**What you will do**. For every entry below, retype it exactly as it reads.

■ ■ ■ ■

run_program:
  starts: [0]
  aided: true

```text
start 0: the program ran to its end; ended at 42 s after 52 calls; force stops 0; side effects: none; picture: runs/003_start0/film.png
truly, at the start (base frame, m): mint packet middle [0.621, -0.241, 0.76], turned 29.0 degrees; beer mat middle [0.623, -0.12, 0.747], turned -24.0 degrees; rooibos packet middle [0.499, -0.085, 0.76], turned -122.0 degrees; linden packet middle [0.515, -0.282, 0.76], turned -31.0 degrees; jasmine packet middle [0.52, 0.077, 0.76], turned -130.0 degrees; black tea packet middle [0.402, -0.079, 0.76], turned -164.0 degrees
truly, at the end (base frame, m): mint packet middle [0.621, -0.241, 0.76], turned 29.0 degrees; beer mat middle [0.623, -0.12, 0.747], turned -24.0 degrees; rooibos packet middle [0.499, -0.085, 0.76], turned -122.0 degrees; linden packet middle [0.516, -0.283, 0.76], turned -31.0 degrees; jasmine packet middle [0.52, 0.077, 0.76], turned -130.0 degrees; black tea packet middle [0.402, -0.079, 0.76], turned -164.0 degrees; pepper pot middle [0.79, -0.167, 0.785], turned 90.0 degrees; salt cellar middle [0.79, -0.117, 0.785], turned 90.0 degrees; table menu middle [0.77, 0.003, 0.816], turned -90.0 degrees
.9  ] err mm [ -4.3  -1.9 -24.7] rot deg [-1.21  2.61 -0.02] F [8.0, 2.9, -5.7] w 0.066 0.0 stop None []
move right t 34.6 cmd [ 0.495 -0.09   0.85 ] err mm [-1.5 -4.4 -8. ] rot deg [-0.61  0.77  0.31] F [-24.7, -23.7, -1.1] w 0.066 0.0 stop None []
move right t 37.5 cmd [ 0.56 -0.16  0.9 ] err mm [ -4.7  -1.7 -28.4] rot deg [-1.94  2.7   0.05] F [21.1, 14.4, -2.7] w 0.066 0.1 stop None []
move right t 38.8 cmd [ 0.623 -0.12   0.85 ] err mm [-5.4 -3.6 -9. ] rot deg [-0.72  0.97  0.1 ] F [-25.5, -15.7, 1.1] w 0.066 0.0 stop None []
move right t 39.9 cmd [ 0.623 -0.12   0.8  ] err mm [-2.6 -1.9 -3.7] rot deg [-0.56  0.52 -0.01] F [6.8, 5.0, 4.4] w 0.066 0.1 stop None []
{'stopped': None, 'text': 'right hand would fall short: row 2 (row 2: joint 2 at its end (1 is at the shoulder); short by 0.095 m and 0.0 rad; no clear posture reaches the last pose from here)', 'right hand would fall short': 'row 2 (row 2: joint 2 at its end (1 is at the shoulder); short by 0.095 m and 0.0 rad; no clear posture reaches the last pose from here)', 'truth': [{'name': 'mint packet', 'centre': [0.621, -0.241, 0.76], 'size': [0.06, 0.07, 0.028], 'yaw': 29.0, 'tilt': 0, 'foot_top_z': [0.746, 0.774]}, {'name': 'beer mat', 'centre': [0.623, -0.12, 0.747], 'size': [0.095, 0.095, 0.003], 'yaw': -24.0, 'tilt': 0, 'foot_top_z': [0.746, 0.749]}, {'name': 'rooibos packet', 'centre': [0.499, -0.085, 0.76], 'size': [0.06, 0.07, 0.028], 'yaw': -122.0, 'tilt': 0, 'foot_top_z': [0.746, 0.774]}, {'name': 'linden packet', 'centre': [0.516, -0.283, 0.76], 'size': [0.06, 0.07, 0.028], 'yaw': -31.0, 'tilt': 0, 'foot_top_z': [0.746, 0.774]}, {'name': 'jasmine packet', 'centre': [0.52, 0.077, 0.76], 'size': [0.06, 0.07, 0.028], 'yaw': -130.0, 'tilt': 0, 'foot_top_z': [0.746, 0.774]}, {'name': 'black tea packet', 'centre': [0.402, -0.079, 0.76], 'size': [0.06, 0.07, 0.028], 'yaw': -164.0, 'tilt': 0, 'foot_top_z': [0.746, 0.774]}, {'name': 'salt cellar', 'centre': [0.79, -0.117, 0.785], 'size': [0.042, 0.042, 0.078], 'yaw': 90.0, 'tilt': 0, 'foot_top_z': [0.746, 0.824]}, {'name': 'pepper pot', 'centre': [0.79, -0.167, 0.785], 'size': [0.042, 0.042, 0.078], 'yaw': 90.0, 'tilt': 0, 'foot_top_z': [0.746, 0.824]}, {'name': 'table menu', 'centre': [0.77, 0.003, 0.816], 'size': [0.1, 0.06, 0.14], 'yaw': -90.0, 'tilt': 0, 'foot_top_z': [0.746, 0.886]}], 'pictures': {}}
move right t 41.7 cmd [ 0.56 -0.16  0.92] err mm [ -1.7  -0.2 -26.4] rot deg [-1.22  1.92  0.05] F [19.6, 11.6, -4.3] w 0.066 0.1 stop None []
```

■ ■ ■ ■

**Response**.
run_program:
  starts: [0]
  aided: true

```text
start 0: the program ran to its end; ended at 42 s after 52 calls; force stops 0; side effects: none; picture: runs/003_start0/film.png
truly, at the start (base frame, m): mint packet middle [0.621, -0.241, 0.76], turned 29.0 degrees; beer mat middle [0.623, -0.12, 0.747], turned -24.0 degrees; rooibos packet middle [0.499, -0.085, 0.76], turned -122.0 degrees; linden packet middle [0.515, -0.282, 0.76], turned -31.0 degrees; jasmine packet middle [0.52, 0.077, 0.76], turned -130.0 degrees; black tea packet middle [0.402, -0.079, 0.76], turned -164.0 degrees
truly, at the end (base frame, m): mint packet middle [0.621, -0.241, 0.76], turned 29.0 degrees; beer mat middle [0.623, -0.12, 0.747], turned -24.0 degrees; rooibos packet middle [0.499, -0.085, 0.76], turned -122.0 degrees; linden packet middle [0.516, -0.283, 0.76], turned -31.0 degrees; jasmine packet middle [0.52, 0.077, 0.76], turned -130.0 degrees; black tea packet middle [0.402, -0.079, 0.76], turned -164.0 degrees; pepper pot middle [0.79, -0.167, 0.785], turned 90.0 degrees; salt cellar middle [0.79, -0.117, 0.785], turned 90.0 degrees; table menu middle [0.77, 0.003, 0.816], turned -90.0 degrees
.9  ] err mm [ -4.3  -1.9 -24.7] rot deg [-1.21  2.61 -0.02] F [8.0, 2.9, -5.7] w 0.066 0.0 stop None []
move right t 34.6 cmd [ 0.495 -0.09   0.85 ] err mm [-1.5 -4.4 -8. ] rot deg [-0.61  0.77  0.31] F [-24.7, -23.7, -1.1] w 0.066 0.0 stop None []
move right t 37.5 cmd [ 0.56 -0.16  0.9 ] err mm [ -4.7  -1.7 -28.4] rot deg [-1.94  2.7   0.05] F [21.1, 14.4, -2.7] w 0.066 0.1 stop None []
move right t 38.8 cmd [ 0.623 -0.12   0.85 ] err mm [-5.4 -3.6 -9. ] rot deg [-0.72  0.97  0.1 ] F [-25.5, -15.7, 1.1] w 0.066 0.0 stop None []
move right t 39.9 cmd [ 0.623 -0.12   0.8  ] err mm [-2.6 -1.9 -3.7] rot deg [-0.56  0.52 -0.01] F [6.8, 5.0, 4.4] w 0.066 0.1 stop None []
{'stopped': None, 'text': 'right hand would fall short: row 2 (row 2: joint 2 at its end (1 is at the shoulder); short by 0.095 m and 0.0 rad; no clear posture reaches the last pose from here)', 'right hand would fall short': 'row 2 (row 2: joint 2 at its end (1 is at the shoulder); short by 0.095 m and 0.0 rad; no clear posture reaches the last pose from here)', 'truth': [{'name': 'mint packet', 'centre': [0.621, -0.241, 0.76], 'size': [0.06, 0.07, 0.028], 'yaw': 29.0, 'tilt': 0, 'foot_top_z': [0.746, 0.774]}, {'name': 'beer mat', 'centre': [0.623, -0.12, 0.747], 'size': [0.095, 0.095, 0.003], 'yaw': -24.0, 'tilt': 0, 'foot_top_z': [0.746, 0.749]}, {'name': 'rooibos packet', 'centre': [0.499, -0.085, 0.76], 'size': [0.06, 0.07, 0.028], 'yaw': -122.0, 'tilt': 0, 'foot_top_z': [0.746, 0.774]}, {'name': 'linden packet', 'centre': [0.516, -0.283, 0.76], 'size': [0.06, 0.07, 0.028], 'yaw': -31.0, 'tilt': 0, 'foot_top_z': [0.746, 0.774]}, {'name': 'jasmine packet', 'centre': [0.52, 0.077, 0.76], 'size': [0.06, 0.07, 0.028], 'yaw': -130.0, 'tilt': 0, 'foot_top_z': [0.746, 0.774]}, {'name': 'black tea packet', 'centre': [0.402, -0.079, 0.76], 'size': [0.06, 0.07, 0.028], 'yaw': -164.0, 'tilt': 0, 'foot_top_z': [0.746, 0.774]}, {'name': 'salt cellar', 'centre': [0.79, -0.117, 0.785], 'size': [0.042, 0.042, 0.078], 'yaw': 90.0, 'tilt': 0, 'foot_top_z': [0.746, 0.824]}, {'name': 'pepper pot', 'centre': [0.79, -0.167, 0.785], 'size': [0.042, 0.042, 0.078], 'yaw': 90.0, 'tilt': 0, 'foot_top_z': [0.746, 0.824]}, {'name': 'table menu', 'centre': [0.77, 0.003, 0.816], 'size': [0.1, 0.06, 0.14], 'yaw': -90.0, 'tilt': 0, 'foot_top_z': [0.746, 0.886]}], 'pictures': {}}
move right t 41.7 cmd [ 0.56 -0.16  0.92] err mm [ -1.7  -0.2 -26.4] rot deg [-1.22  1.92  0.05] F [19.6, 11.6, -4.3] w 0.066 0.1 stop None []
```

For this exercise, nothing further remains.